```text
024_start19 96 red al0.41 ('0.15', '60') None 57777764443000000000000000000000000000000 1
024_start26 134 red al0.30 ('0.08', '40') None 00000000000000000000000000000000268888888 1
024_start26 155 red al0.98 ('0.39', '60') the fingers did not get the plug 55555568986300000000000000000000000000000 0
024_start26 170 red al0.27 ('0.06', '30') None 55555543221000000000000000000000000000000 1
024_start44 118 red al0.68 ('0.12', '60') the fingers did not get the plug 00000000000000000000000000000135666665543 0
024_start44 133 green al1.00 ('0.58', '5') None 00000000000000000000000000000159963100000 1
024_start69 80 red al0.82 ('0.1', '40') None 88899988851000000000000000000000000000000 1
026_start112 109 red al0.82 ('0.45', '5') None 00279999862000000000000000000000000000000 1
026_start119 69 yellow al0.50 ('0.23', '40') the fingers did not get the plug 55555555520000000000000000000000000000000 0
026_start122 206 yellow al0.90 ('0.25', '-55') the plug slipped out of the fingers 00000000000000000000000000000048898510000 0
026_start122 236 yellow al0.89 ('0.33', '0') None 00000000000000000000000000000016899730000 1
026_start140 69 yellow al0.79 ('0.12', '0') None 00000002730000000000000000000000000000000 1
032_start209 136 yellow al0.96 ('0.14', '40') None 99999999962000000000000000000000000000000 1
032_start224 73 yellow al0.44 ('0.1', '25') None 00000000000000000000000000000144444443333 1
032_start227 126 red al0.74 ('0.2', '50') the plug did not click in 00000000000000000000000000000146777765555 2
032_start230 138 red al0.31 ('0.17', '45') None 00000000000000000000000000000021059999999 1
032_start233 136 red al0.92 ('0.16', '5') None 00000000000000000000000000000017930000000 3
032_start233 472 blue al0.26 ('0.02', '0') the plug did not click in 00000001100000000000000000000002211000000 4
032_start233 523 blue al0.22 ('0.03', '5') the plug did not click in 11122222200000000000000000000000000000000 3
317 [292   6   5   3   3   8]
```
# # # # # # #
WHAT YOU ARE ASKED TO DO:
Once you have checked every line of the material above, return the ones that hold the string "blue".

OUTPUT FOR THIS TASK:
032_start233 472 blue al0.26 ('0.02', '0') the plug did not click in 00000001100000000000000000000002211000000 4
032_start233 523 blue al0.22 ('0.03', '5') the plug did not click in 11122222200000000000000000000000000000000 3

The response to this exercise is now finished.